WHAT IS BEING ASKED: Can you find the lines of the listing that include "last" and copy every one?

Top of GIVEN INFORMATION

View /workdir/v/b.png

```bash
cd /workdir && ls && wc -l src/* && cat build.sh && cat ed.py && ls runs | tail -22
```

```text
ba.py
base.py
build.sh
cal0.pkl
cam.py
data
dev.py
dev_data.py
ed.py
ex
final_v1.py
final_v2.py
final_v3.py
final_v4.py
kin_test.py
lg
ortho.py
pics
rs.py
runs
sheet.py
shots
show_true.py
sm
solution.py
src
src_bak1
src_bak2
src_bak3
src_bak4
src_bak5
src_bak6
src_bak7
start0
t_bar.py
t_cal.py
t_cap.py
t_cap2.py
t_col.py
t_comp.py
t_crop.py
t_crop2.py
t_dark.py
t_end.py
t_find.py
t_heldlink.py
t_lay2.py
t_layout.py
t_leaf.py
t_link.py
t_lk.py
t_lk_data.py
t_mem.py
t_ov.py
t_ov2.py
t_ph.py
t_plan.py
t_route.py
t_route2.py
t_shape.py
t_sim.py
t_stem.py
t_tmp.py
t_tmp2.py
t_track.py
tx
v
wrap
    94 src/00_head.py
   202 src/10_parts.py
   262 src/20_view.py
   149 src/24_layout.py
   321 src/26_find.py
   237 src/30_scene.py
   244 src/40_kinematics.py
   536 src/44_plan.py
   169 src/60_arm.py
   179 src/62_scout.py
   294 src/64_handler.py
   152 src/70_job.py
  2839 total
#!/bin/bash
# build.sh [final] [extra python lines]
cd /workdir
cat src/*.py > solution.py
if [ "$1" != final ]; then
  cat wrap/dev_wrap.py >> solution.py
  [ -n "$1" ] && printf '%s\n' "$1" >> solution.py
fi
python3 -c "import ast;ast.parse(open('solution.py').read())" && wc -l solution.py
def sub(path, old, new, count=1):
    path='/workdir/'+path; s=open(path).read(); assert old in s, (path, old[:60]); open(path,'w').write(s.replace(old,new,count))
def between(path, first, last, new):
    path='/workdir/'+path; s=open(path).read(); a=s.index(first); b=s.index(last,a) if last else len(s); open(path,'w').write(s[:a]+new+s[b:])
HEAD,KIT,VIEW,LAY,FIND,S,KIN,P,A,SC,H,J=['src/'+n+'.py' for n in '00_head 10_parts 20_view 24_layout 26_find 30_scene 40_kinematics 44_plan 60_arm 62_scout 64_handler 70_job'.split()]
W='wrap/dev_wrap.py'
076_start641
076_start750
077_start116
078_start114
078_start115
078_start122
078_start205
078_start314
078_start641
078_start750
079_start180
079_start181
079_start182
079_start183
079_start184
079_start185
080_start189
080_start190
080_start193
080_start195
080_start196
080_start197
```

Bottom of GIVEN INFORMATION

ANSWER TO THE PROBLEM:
def between(path, first, last, new):
    path='/workdir/'+path; s=open(path).read(); a=s.index(first); b=s.index(last,a) if last else len(s); open(path,'w').write(s[:a]+new+s[b:])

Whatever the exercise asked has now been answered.